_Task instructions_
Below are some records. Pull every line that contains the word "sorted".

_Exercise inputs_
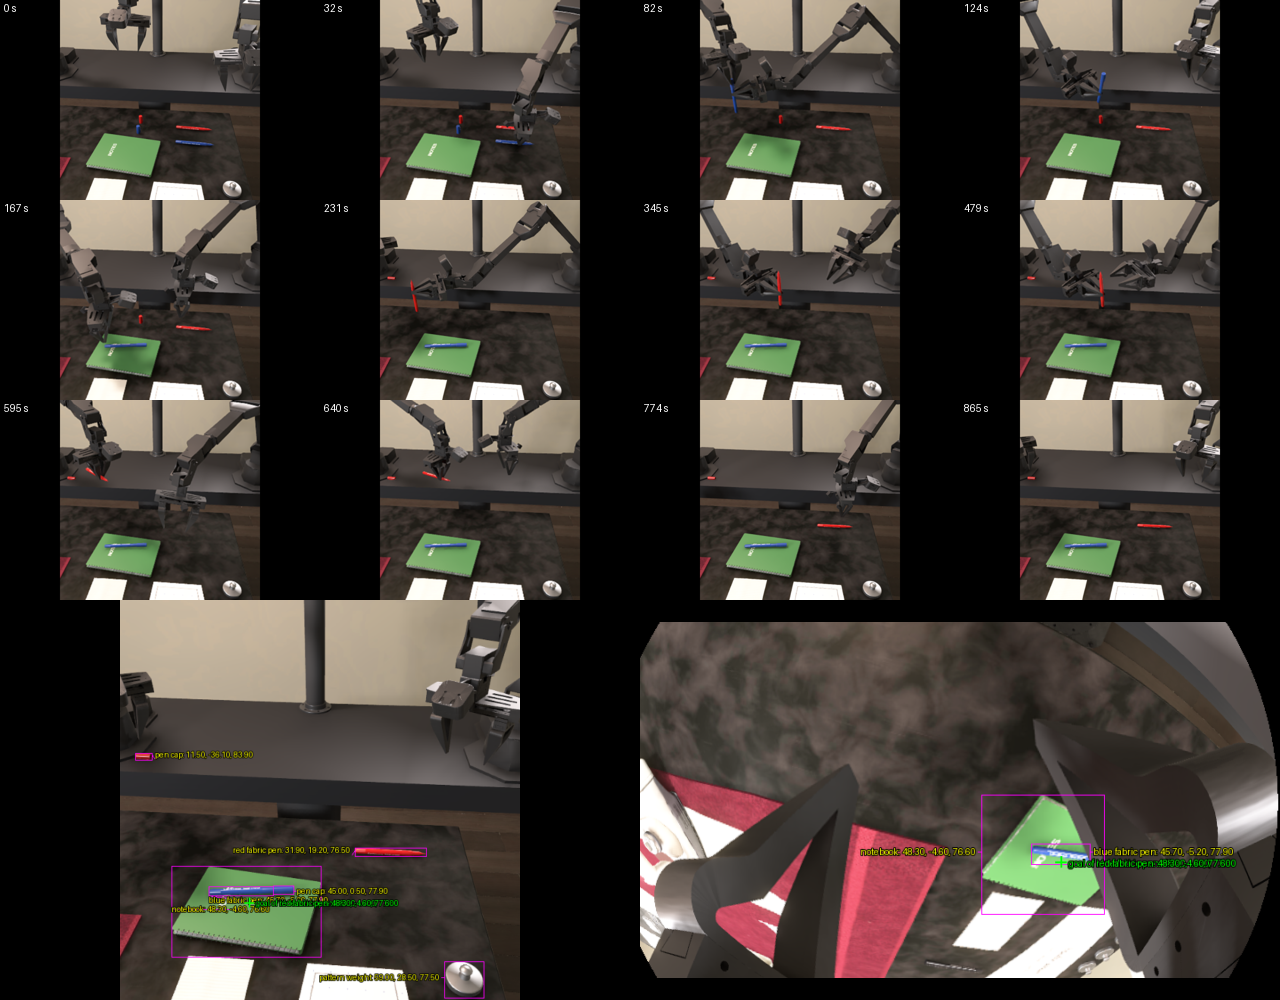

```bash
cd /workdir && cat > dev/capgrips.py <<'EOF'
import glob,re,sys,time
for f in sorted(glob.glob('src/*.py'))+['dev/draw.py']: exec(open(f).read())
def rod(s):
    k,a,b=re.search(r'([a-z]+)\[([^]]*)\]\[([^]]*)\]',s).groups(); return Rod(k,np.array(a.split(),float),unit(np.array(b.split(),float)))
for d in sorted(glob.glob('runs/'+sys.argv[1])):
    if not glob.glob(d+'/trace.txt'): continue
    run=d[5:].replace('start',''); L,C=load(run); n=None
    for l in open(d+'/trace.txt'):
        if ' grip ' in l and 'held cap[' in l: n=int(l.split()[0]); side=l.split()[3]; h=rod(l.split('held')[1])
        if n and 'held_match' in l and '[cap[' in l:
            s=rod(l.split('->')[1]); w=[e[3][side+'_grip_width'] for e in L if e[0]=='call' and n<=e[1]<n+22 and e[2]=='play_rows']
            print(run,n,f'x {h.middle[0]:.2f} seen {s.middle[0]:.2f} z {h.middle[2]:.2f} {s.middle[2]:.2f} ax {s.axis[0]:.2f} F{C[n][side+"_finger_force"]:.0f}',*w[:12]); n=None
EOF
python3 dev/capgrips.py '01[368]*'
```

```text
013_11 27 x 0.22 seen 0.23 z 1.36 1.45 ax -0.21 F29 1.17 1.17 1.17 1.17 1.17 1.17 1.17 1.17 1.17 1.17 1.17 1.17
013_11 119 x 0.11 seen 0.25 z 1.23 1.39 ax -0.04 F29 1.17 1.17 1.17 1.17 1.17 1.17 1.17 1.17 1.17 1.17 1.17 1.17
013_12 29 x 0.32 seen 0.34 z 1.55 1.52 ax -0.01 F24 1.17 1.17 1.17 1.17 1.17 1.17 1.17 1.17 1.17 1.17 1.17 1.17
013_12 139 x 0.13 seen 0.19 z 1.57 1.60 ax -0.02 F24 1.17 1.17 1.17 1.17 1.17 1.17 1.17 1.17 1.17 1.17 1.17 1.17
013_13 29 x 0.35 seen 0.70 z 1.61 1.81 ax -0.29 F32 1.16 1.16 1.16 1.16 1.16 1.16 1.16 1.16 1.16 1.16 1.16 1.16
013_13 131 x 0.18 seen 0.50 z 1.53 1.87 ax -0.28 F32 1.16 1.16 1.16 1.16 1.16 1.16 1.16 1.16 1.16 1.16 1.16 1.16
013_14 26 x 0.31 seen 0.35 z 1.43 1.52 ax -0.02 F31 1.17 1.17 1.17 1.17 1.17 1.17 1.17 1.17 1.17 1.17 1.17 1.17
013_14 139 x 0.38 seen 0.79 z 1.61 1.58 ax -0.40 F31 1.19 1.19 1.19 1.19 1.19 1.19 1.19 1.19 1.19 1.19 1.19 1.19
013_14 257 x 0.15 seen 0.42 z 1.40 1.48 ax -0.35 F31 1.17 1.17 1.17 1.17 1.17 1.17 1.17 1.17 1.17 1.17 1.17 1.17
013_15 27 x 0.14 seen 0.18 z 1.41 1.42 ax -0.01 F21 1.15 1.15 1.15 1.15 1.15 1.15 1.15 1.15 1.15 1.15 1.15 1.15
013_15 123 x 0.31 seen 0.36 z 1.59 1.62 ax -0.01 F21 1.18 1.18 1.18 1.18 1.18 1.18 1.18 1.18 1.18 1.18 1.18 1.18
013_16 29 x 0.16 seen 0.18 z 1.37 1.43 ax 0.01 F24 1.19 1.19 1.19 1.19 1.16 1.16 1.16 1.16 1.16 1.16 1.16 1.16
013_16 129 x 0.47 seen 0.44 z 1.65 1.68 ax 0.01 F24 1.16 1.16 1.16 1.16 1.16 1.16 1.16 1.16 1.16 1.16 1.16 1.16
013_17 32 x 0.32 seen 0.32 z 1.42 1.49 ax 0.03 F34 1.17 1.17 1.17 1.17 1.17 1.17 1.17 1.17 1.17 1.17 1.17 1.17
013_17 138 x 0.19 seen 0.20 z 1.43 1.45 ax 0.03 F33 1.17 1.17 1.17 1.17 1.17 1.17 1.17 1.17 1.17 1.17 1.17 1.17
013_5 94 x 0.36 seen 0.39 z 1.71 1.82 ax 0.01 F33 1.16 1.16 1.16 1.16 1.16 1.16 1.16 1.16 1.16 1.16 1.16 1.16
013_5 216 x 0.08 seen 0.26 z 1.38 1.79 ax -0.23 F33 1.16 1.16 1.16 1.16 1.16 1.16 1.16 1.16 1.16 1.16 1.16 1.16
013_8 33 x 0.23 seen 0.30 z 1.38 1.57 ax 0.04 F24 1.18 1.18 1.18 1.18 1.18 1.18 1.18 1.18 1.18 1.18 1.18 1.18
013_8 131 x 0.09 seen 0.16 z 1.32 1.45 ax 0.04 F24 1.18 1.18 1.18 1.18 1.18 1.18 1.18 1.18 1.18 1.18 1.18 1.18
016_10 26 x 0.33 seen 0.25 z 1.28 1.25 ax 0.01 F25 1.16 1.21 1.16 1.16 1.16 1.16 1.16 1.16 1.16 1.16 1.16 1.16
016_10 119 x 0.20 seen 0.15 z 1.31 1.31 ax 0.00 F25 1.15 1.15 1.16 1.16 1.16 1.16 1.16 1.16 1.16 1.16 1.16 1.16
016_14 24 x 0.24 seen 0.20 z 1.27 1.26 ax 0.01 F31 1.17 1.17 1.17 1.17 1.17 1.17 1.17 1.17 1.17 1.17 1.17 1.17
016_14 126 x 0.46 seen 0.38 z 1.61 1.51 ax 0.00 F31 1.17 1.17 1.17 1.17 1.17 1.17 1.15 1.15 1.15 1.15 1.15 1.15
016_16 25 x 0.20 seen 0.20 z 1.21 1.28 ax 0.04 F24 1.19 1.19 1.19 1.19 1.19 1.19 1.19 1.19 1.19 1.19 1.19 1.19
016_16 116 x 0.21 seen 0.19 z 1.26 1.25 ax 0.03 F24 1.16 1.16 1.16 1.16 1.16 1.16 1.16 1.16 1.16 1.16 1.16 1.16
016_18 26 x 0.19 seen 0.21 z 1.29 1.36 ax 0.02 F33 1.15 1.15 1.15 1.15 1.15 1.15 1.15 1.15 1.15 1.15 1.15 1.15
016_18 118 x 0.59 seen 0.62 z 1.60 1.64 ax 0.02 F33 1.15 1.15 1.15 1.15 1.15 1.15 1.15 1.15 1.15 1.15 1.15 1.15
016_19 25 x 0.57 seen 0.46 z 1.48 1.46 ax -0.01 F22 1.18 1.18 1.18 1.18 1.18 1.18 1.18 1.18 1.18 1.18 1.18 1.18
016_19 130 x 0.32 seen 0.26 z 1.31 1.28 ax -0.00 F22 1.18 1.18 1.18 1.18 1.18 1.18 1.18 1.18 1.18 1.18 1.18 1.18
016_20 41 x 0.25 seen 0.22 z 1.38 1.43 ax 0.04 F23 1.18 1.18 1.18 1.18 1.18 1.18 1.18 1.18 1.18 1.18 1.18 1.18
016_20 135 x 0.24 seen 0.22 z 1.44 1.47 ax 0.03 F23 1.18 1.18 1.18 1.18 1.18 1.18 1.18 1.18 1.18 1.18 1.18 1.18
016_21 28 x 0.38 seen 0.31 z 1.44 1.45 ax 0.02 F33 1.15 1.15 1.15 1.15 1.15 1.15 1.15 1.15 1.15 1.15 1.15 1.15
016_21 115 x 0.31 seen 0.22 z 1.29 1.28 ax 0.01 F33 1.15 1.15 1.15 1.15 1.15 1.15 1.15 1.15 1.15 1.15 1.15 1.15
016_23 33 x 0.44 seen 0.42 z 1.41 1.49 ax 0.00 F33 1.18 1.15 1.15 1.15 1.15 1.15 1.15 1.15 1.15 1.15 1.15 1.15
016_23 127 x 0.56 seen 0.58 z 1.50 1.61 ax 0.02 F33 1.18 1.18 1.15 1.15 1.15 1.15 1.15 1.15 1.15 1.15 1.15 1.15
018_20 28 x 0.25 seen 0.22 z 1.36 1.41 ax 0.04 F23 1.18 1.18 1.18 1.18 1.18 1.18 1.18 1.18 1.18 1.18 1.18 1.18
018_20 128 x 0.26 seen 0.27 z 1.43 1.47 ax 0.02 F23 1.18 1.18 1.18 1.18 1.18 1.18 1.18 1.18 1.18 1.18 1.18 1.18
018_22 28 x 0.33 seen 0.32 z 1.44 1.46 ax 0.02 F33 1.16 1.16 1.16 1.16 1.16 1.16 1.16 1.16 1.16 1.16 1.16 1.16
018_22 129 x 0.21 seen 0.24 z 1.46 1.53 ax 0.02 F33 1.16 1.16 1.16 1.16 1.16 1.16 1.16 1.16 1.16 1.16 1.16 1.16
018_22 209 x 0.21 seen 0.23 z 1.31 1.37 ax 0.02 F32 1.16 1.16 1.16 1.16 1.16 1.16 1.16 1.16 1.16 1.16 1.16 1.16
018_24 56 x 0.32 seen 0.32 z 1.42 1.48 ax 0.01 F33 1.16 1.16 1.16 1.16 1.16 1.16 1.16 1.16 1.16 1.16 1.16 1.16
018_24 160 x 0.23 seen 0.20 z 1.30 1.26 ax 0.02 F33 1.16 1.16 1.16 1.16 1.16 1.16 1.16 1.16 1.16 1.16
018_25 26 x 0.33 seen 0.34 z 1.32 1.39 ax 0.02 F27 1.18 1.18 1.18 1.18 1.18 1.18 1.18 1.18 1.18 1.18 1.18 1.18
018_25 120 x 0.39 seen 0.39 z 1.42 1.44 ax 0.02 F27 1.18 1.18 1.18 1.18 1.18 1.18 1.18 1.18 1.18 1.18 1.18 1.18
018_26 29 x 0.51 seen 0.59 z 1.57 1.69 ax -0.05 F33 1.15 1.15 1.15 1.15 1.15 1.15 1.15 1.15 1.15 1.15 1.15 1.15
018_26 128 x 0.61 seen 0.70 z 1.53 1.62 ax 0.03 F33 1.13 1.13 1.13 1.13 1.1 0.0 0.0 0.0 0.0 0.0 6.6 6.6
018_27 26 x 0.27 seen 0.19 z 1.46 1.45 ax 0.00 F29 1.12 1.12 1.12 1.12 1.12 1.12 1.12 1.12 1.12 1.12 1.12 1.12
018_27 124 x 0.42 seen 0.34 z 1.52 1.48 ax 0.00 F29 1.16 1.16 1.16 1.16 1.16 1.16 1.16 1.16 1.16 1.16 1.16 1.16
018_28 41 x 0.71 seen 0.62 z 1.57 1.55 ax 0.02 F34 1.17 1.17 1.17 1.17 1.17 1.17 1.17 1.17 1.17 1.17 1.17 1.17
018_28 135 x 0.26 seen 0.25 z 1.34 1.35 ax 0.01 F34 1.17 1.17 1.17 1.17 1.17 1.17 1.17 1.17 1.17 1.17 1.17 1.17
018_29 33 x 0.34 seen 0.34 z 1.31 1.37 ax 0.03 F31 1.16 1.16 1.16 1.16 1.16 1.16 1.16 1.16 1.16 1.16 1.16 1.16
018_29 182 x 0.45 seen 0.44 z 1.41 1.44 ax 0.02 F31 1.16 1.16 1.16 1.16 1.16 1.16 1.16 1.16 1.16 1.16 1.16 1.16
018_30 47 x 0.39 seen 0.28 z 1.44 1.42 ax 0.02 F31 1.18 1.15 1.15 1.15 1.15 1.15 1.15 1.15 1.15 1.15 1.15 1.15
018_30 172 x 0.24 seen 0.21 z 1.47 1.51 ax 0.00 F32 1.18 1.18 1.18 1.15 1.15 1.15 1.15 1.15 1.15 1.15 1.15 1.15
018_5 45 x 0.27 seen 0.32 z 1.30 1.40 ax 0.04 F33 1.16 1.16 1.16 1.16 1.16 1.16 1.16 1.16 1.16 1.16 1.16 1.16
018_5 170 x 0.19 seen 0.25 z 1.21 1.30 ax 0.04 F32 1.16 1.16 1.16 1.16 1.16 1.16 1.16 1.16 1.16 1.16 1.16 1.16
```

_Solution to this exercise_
for f in sorted(glob.glob('src/*.py'))+['dev/draw.py']: exec(open(f).read())
for d in sorted(glob.glob('runs/'+sys.argv[1])):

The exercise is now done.